After COVID-19...a glimpse of the future
Moving on after COVID-19, if the hospitality industry is to stay at the forefront of change it must envisage certain potential scenarios and anticipate the future before it happens. The industry, especially hotel and restaurant operators must imagine a tranche of possibilities such as the widespread use of touchless technology including electronic wallets that identify guests and paperless payment systems. Many hotels without staff, i.e. completely automated, or conversely, technologically sophisticated hotels is a foreseeable think of the near future.
Tomorrow’s consumers will have a clear idea of what they want and the price they are prepared to pay for it, they will not tolerate mis-steps or errors that jeopardize their safety and wellbeing. Tomorrow’s hospitality manager will be more business savvy and technologically enlightened. Competitive advantage no longer rests on “location, location, location” or on “knowledge, knowledge, and knowledge”. It is now “Location, knowledge and technology”.
With reduced levels of customer / staff face-to-face interactions owing to anti-COVID-19 safety measures, one needs to consider that:-
- First impressions on arrival has shifted from guest engagement to a ‘no touch-keep your distance’ paradigm. Kerb appeal though, will remain.
- Digital communication has leapt from ‘niche’ to ‘necessary’.
- Ease of getting to one’s room will erase several ‘touch-points’ during the hotel entry and check-in journey.
- Those hotels that continue to rely on ‘check-in’ done at the lobby / reception desk will have to face the challenge of making any protective barriers, such as partitions, less intimidating and visually pleasing with an appropriate design appeal.
- Space planning in lobby and public areas to reflect social distancing – friendly layout whilst retaining operational efficiencies.
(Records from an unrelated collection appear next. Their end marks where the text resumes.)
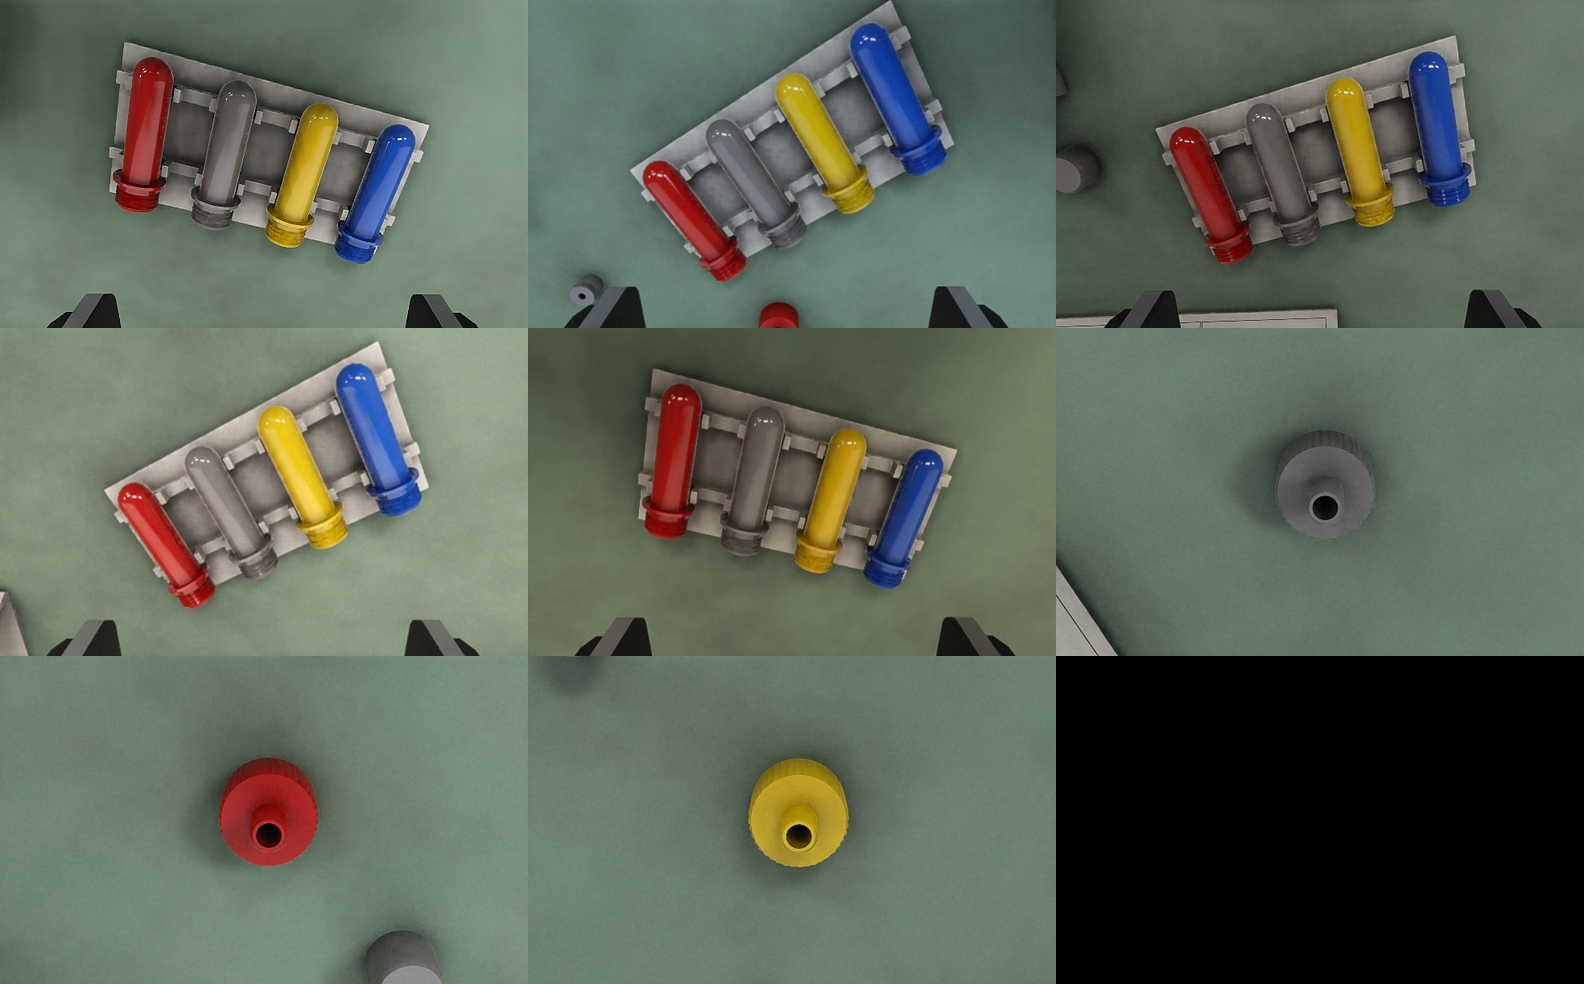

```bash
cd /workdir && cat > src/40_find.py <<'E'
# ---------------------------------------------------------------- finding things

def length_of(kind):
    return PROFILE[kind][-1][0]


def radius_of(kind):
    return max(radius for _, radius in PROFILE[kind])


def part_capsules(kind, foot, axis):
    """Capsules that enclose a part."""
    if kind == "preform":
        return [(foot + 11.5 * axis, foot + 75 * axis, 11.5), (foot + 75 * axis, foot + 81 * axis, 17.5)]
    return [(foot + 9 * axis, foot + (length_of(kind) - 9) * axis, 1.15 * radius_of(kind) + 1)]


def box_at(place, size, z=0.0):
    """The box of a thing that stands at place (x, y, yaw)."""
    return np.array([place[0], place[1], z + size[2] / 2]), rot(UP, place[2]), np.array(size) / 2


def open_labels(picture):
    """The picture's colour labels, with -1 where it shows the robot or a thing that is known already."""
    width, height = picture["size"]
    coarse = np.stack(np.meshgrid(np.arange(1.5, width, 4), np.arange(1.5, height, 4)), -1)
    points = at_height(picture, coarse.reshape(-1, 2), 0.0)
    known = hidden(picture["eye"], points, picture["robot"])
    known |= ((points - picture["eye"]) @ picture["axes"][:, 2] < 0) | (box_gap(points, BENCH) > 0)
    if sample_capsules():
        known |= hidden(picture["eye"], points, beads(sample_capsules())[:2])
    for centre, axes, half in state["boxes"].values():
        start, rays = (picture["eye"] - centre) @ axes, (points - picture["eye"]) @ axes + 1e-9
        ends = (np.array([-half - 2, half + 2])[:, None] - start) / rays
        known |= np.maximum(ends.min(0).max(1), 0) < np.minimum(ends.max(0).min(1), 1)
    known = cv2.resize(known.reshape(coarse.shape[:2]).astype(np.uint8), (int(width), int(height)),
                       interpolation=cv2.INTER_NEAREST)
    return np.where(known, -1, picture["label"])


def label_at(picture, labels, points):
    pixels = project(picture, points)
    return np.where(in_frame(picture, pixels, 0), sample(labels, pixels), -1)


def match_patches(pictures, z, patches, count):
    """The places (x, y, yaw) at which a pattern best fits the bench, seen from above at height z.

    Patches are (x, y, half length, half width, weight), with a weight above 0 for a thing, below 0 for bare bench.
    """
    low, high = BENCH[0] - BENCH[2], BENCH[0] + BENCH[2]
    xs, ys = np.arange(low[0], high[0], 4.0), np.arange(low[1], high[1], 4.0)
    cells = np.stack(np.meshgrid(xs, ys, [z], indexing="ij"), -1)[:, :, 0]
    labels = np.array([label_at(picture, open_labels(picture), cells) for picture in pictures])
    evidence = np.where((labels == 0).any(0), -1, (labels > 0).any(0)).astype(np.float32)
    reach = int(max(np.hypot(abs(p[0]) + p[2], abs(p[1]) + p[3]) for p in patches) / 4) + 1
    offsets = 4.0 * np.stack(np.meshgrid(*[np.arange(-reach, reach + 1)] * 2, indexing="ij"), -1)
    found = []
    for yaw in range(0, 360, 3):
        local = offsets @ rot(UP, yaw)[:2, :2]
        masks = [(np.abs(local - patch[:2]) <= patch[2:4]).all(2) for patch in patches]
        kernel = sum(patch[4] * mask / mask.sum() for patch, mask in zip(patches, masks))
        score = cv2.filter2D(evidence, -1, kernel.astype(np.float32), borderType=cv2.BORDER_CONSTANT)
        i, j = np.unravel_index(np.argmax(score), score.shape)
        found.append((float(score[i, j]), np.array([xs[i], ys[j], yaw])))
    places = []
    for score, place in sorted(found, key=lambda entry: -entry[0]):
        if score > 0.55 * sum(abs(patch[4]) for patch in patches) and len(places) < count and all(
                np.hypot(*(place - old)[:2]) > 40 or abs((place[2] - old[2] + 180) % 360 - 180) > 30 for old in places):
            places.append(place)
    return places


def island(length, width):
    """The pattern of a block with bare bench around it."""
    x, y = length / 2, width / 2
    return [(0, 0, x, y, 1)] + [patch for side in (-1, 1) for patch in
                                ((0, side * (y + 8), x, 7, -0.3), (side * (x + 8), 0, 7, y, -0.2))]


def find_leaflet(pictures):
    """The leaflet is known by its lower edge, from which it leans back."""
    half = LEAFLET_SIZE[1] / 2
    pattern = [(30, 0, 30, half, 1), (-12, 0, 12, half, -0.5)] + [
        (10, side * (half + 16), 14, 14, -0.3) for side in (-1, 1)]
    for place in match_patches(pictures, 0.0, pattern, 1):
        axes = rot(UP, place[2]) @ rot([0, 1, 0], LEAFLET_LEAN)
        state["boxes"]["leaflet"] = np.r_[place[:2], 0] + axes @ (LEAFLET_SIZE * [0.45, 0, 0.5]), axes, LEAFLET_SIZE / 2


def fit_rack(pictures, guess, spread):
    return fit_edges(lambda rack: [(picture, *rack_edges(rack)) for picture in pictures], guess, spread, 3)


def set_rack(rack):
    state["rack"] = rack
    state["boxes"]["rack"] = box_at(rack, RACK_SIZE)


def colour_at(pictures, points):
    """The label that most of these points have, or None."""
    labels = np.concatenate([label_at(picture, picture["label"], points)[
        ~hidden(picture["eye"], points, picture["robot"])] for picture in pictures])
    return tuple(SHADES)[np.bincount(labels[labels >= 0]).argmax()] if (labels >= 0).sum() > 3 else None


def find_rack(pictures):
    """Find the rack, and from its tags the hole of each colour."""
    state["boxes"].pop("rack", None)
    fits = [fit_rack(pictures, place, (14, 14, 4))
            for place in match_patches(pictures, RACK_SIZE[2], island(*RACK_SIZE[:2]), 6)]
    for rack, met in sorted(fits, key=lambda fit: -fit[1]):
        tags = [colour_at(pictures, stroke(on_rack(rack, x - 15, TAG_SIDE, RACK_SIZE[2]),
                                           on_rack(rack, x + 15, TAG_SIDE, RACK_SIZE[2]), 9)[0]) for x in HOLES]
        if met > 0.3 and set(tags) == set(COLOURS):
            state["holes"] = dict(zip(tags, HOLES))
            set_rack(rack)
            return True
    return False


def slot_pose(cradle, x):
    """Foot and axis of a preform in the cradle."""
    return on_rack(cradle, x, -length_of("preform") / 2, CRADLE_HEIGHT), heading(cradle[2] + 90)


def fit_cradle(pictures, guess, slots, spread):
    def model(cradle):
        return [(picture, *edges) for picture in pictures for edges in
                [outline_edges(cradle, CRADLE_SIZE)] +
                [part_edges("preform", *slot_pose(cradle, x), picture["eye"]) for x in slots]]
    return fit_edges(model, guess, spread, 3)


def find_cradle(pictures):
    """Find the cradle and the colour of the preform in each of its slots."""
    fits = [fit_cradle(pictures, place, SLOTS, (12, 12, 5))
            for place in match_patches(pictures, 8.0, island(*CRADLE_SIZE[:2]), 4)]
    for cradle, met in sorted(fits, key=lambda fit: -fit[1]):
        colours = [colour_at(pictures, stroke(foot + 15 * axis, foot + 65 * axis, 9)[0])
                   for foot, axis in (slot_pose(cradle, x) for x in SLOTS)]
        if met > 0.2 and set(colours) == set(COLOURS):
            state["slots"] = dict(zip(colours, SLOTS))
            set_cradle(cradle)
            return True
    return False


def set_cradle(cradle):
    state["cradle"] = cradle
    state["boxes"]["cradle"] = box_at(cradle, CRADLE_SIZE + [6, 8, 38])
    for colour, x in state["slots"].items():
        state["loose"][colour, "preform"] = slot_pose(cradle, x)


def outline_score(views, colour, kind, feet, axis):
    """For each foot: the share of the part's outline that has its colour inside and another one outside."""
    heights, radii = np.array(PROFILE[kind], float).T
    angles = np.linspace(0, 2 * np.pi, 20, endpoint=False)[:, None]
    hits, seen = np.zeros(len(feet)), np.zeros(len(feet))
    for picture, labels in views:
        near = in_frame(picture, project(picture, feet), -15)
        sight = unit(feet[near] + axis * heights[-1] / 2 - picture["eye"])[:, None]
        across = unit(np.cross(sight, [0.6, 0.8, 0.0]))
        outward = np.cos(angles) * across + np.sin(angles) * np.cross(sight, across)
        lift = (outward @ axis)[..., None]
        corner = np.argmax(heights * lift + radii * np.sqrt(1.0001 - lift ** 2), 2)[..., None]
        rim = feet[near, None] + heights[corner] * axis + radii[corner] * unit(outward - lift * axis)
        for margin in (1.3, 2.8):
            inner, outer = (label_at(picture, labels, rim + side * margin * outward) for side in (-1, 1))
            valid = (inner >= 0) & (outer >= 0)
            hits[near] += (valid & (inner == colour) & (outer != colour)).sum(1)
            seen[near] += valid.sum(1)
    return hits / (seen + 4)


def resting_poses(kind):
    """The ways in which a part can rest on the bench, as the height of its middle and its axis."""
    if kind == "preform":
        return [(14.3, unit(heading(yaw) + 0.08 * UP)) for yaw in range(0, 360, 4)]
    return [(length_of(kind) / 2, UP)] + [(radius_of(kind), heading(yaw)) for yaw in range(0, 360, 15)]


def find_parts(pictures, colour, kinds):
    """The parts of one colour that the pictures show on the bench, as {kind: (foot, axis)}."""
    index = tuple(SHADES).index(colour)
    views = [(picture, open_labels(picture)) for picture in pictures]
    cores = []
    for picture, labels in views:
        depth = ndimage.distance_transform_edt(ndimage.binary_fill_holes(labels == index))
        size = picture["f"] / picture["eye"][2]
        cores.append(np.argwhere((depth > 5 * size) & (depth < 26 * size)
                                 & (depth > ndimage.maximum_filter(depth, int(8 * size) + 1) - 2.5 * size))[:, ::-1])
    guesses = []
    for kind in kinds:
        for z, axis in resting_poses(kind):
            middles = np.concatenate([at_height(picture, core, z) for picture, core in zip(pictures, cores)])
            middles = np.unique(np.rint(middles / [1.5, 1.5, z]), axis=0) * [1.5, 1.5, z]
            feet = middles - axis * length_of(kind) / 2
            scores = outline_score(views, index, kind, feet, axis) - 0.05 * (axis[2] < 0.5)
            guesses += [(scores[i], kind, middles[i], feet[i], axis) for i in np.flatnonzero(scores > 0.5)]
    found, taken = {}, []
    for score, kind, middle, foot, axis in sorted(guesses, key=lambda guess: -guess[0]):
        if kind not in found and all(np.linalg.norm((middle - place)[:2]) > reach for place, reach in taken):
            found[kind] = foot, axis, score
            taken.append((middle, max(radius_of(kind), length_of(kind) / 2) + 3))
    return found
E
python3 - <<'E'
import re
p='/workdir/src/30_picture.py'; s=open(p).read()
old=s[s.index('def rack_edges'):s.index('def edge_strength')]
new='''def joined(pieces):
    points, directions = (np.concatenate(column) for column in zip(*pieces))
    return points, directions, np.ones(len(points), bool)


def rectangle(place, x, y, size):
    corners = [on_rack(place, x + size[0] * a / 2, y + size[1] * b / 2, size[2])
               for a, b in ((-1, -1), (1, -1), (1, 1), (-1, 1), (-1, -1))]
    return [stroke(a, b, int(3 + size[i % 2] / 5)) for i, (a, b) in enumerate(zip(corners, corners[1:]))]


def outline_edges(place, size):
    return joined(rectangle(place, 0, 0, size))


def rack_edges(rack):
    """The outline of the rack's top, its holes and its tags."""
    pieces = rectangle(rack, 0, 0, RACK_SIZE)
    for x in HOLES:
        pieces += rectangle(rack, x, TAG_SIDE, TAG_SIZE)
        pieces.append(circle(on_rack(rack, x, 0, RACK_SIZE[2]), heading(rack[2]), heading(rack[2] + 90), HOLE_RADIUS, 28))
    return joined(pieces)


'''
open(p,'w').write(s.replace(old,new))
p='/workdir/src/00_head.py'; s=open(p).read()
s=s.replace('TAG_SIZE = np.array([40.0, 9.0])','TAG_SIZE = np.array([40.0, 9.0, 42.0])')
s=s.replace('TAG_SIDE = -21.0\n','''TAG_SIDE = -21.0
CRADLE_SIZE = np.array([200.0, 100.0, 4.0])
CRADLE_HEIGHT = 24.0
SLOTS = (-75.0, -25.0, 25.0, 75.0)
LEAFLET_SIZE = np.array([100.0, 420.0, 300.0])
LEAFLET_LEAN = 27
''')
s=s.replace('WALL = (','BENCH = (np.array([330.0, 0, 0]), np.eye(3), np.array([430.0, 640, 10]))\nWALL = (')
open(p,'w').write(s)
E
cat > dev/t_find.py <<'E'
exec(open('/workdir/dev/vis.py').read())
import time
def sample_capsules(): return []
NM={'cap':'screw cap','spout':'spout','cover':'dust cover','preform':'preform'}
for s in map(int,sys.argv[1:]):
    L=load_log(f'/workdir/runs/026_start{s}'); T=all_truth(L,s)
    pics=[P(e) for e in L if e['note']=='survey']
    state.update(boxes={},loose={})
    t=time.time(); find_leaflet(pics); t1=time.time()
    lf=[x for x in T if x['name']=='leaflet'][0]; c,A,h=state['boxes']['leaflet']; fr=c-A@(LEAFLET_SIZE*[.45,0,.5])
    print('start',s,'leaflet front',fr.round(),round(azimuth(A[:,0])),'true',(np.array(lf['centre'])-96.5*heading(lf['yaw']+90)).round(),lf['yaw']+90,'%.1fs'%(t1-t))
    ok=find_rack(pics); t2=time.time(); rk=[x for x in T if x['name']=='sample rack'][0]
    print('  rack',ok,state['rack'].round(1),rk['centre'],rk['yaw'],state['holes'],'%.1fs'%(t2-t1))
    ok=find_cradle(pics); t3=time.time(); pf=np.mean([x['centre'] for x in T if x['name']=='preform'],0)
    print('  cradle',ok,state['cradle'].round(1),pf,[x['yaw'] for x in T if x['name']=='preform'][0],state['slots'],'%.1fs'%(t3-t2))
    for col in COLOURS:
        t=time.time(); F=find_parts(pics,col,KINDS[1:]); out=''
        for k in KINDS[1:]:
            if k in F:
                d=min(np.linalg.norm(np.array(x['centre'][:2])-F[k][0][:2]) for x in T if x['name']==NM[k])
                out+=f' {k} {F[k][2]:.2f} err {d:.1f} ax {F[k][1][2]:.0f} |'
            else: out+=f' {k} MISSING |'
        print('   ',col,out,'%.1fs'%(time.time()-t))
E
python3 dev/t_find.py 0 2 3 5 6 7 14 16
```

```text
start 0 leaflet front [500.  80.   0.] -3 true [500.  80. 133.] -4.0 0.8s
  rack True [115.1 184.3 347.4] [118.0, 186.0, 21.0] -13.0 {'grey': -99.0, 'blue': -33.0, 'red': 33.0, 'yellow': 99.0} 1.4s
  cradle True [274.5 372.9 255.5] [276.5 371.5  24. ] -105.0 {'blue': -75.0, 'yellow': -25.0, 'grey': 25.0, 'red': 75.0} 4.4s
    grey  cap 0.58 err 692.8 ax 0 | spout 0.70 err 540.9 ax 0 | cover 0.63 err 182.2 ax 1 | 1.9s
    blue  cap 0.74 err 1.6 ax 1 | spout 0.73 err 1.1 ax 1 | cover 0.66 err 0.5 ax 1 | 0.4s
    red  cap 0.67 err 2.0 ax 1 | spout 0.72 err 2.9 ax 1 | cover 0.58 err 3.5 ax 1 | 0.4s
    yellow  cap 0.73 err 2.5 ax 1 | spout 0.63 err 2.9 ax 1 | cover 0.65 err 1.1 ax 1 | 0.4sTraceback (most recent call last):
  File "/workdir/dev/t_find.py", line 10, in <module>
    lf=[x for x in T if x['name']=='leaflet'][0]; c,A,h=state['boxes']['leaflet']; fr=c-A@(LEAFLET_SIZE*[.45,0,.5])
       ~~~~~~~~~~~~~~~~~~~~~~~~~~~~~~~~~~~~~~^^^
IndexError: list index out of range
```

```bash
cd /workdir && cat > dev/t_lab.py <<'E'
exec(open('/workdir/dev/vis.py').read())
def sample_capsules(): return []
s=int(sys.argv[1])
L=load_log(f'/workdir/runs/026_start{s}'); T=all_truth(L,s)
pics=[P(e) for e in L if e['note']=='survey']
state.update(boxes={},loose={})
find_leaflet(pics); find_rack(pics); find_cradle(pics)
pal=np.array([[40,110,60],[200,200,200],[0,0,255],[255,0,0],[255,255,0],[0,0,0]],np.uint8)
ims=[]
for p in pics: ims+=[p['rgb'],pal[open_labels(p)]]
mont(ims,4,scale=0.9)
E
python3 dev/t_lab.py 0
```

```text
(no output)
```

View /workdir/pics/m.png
- High rise buildings will provide vertical transportation, i.e. lifts which can be bio-metrically or app-activated. Even the mobile should enable touch free access, etc.
- Selection of eco friendly quality materials that reduce cleaning and maintenance expenses. Controlling cleaning and maintenance costs will be high priority.
- Emphasis on putting money into sections of the hotel that guest’s see and which conforms to the next normal, whilst ensuring that everything behind the wall is also in good order.
- Lobby retail and public spaces to message ‘safe and clean’.
- The quality guestroom is a given. It’s the ‘price of entry’. A well designed fresh room alone won’t win business. Pre- pandemic, guests spent about 70% of their time exploring the larger hotel property and the surrounding areas. Now that ratio will flip. Moving forward, guests will spend 70% of their time in their rooms in the hotel, and if there is nothing to do in the room, that is a problem.
- The COVID-19 pandemic has increased the push for ‘touchless’ fixtures in the bathrooms.
The above are some elements of the approaches our industry will embrace to reach a new level of development. Eventually, the pandemic will end and everything will return to normal – as in terms of what is termed ‘normal’. Post-COVID-19, the world and humanity will never be the same and a new generation of travelers and hoteliers will emerge.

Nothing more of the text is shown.